Keeping secrets meant telling lies, and lies had a way of multiplying. Tell enough and you strangled on them.
“There is no other choice.” He set his jaw. “Your word, please.”
Unnerved by his expression, I said, “You have it.”
“There is a cure.”
“A cure.” A lump formed in my throat. “For the plague.”
“My study of the cure is in its infancy, but yes, I believe it is genuine.” He appeared torn. “I can give what medicine I have on hand to Ghedi, but I must warn you that will put the rest of you at risk. If he is contagious, if Kaleb or Tau catch the plague from him, or if they pass it on to you, I will have no means of treating anyone else who becomes ill. You must decide, here and now, if treating Ghedi is your first priority.” As my lips formed a yes, he pressed his finger to them. “You must choose, not just between his life and yours, but his and the lives of all the others too. Consider all that’s at risk.”
“You have siblings. I know you understand. There is no choice. Ghedi is our brother. If you had asked any of us, our answers would be the same. Do it. Give him the cure.” When I realized what he had admitted, I grasped his arm and held him in place. “Wait. You said the rest of you are at risk. As in you aren’t? What about Braden and Asher? They both had prolonged contact with Ghedi as well.”
Now that Henri mentioned it, I recalled how certain he was when we first arrived.
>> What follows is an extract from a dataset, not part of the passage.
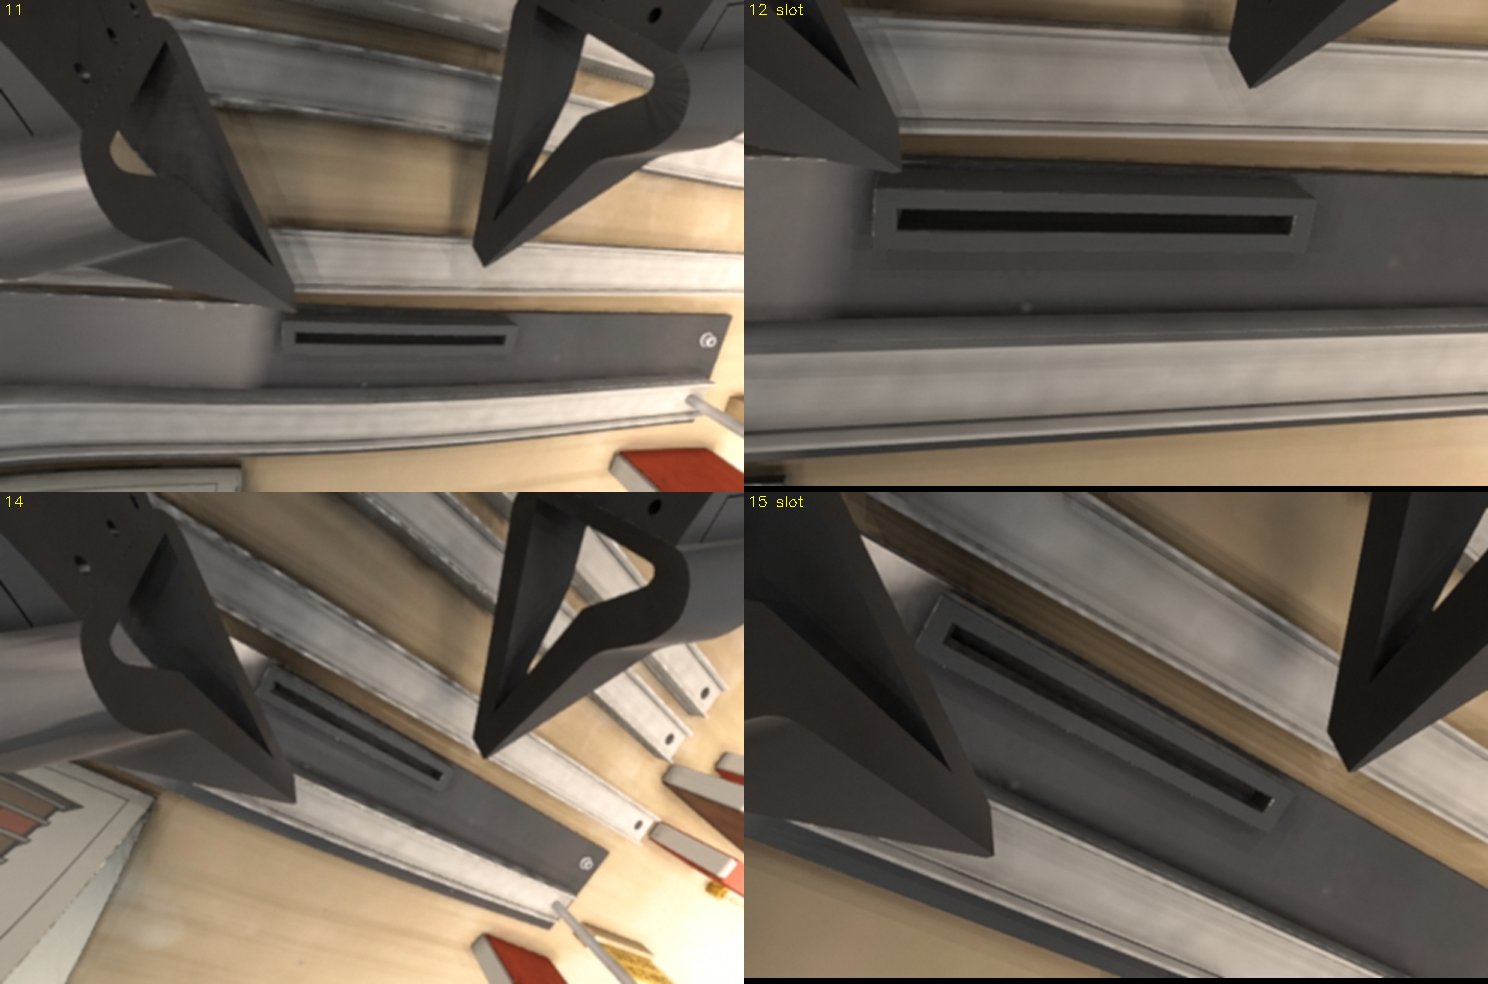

How sure he had been that even with a live harbinger in the nest, his clansmen would be unaffected by the plague.
“My sister pledged the use of many resources for understanding and curing the plague.” His forehead creased. “Lourdes understood that quieting the rumbling from our southland allies required a gesture more personal than pledging gold. By taking in your ward, she exposed her clan and home to the same sickness, the same fear and risk her allies have lived with for the last several months.”